Jing Qi agita la main pour ordonner à Ping An de partir. Lorsque lui et Zhou Zishu restèrent seuls, il soupira doucement. « Je voulus le garder, mais ce n’était plus possible. »

Zhou Zishu détourna les yeux, comme s’il examinait attentivement le cadavre de Ji Xiang. «Oui. Ce n’était plus possible », répondit-il distraitement.

« Zishu ? »

Zhou Zishu se laissa tomber en arrière, s’asseyant par terre, les mains le soutenant derrière lui. Ses longues mèches de cheveux pendaient sur ses tempes, son visage dans l’ombre paraissait désespérément abattu. Il inspira profondément, laissa retomber ses épaules et s’essuya vigoureusement le visage de la main. Jing Qi s’avança, découvrant que ses yeux étaient tissés de veines rouges ; il ne l’avait pas vu depuis seulement un jour, mais il était déjà extrêmement hagard.

« Jiuxiao est sorti aujourd’hui… » l’entendit-il dire, « et a rencontré une vendeuse de chansons dans un restaurant. Après lui avoir donné un pourboire, elle lui donna ceci. » En disant cela, il sortit un morceau de papier froissé de sa manche et le lui tendit.

Méfiant, Jing Qi le prit et comprit immédiatement. Son visage pâlit, et il releva soudain la tête. « Où est-elle ? »

« Qui ? » Zhou Zishu éclata d’un rire sombre. « Tu veux dire la fille du restaurant ? Je m’en suis occupé. Liang Jiuxiao… il… il dit que les meurtriers devaient payer de leur vie. Il exige que je paye de ma vie. »

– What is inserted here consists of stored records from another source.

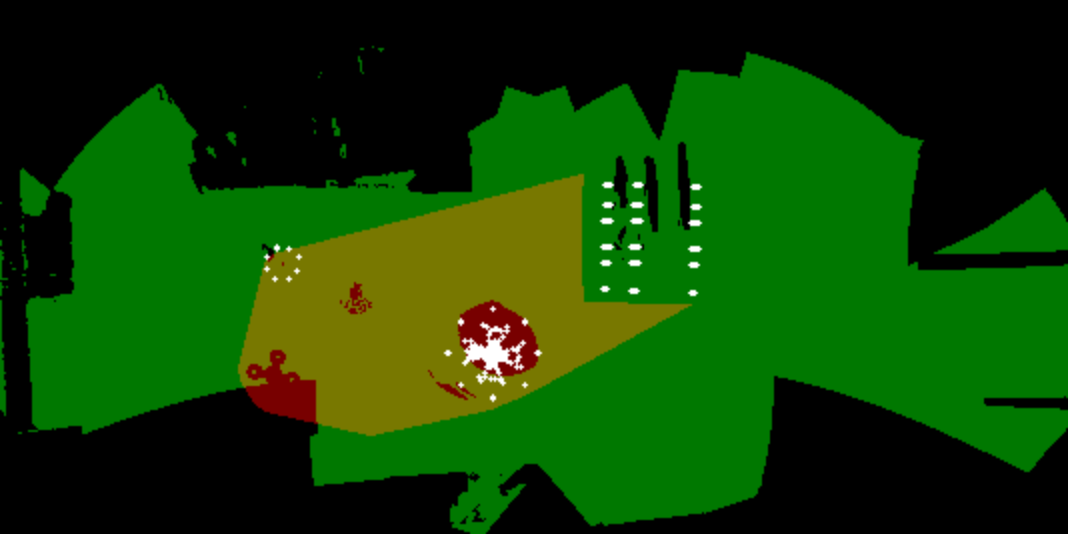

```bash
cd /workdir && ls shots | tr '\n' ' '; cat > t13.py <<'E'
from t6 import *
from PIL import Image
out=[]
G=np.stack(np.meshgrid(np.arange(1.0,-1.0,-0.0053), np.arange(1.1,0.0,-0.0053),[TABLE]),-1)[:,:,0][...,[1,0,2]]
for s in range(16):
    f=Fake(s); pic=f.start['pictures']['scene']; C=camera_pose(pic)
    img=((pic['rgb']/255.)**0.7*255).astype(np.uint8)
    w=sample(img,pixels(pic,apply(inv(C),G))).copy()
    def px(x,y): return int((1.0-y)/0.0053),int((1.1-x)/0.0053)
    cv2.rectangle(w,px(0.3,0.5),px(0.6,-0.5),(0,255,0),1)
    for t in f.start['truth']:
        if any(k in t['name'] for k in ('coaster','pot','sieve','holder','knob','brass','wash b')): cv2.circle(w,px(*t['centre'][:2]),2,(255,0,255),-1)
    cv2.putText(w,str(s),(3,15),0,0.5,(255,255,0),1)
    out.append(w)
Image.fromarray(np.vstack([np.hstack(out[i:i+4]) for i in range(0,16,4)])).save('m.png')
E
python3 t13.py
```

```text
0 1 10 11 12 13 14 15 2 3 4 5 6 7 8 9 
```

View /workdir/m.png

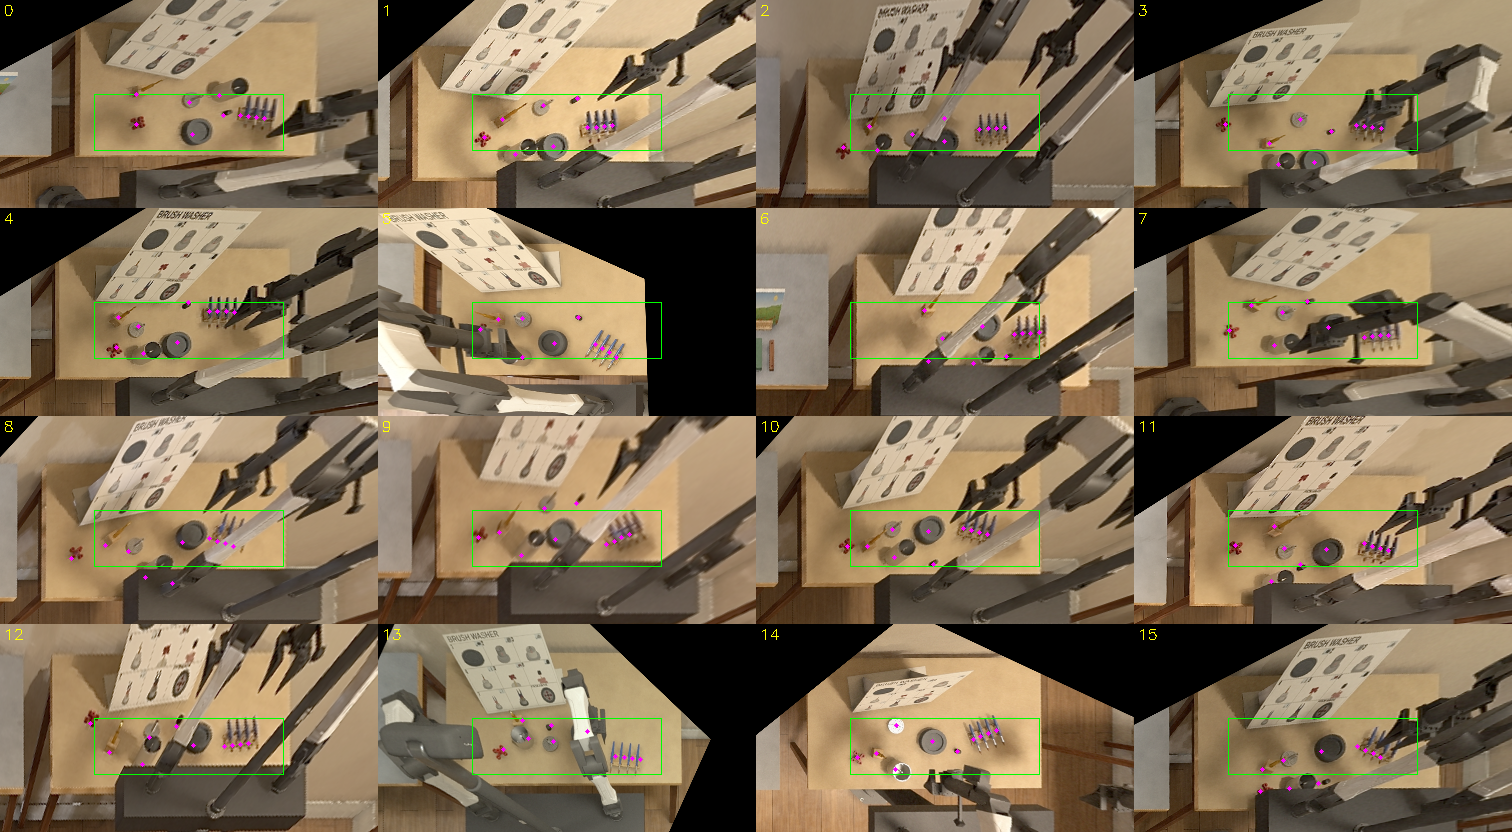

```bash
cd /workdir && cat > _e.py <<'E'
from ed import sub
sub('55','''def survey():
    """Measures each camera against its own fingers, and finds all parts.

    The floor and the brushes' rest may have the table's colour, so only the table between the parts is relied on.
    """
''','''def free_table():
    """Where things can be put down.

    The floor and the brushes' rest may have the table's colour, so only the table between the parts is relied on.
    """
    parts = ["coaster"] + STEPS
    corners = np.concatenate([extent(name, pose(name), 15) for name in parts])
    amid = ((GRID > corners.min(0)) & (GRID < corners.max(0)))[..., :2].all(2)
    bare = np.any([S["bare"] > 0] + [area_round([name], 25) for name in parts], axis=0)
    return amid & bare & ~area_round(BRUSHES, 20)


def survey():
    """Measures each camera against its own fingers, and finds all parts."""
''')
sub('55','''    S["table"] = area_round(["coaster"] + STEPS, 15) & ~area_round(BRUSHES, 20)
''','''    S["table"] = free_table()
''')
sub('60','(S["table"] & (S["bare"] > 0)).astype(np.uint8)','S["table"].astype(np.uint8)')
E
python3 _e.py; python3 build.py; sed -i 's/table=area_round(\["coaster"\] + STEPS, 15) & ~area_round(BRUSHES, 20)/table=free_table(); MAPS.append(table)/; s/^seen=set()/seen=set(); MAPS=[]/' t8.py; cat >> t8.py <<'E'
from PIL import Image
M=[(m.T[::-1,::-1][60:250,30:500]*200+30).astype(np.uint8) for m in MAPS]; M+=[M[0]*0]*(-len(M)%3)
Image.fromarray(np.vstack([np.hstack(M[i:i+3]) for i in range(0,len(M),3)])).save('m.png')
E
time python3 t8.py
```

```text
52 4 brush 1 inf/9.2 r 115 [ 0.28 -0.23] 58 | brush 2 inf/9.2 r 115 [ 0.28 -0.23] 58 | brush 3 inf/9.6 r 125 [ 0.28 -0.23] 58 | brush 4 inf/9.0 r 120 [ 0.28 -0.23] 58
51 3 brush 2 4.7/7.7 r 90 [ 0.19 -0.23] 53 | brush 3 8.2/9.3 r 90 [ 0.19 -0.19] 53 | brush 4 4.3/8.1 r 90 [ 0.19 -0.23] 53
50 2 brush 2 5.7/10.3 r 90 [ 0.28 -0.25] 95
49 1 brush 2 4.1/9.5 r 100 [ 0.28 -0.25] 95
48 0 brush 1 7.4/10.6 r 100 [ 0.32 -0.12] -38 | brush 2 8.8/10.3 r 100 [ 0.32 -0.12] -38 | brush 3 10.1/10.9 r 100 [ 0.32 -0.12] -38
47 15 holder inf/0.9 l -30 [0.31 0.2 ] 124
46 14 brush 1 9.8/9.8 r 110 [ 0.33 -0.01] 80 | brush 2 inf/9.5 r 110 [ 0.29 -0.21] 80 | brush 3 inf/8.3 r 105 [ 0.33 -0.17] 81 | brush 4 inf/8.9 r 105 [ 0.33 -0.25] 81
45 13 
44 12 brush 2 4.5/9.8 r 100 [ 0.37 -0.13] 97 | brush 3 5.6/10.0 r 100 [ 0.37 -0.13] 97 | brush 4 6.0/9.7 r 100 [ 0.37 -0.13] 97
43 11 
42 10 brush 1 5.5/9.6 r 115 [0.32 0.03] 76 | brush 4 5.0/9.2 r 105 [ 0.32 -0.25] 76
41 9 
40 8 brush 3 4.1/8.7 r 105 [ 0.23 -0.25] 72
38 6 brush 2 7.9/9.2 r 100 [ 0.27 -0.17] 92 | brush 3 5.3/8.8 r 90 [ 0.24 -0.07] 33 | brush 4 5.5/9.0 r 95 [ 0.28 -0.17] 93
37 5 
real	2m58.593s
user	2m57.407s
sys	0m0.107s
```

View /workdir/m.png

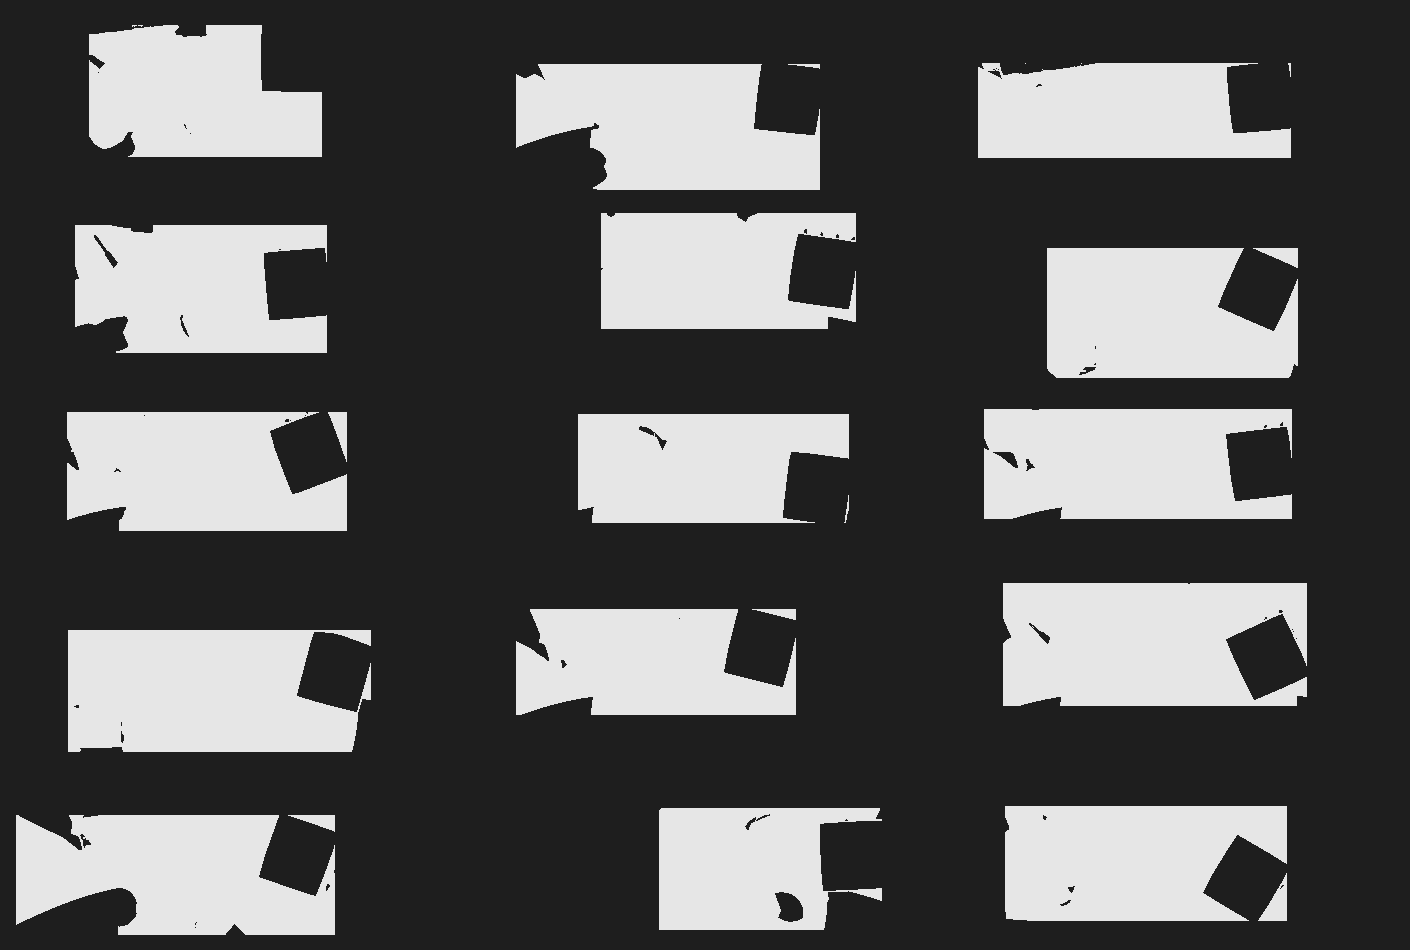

« Je n’ai pas été assez prudent, » répondit humblement Jing Qi. Un vent violent et des vagues déchaînées arrivaient, mais une simple fille avait fait chavirer leur embarcation. Mais à présent, les mots lui manquaient.  « Ce fut mon erreur, Zishu. Plus tard, si tu veux frapper ou tuer, j’accepterai la manière dont tu souhaites régler cela. Mais pour que cette affaire soit proprement traitée, personne d’autre ne doit en avoir connaissance. Conduis-moi à lui d’abord. Lève-toi. »

Zhou Zishu se releva avec son aide, chancelant légèrement. Silencieux, il regarda Jing Qi ordonner qu’on prépare chevaux et chariot, puis le suivit.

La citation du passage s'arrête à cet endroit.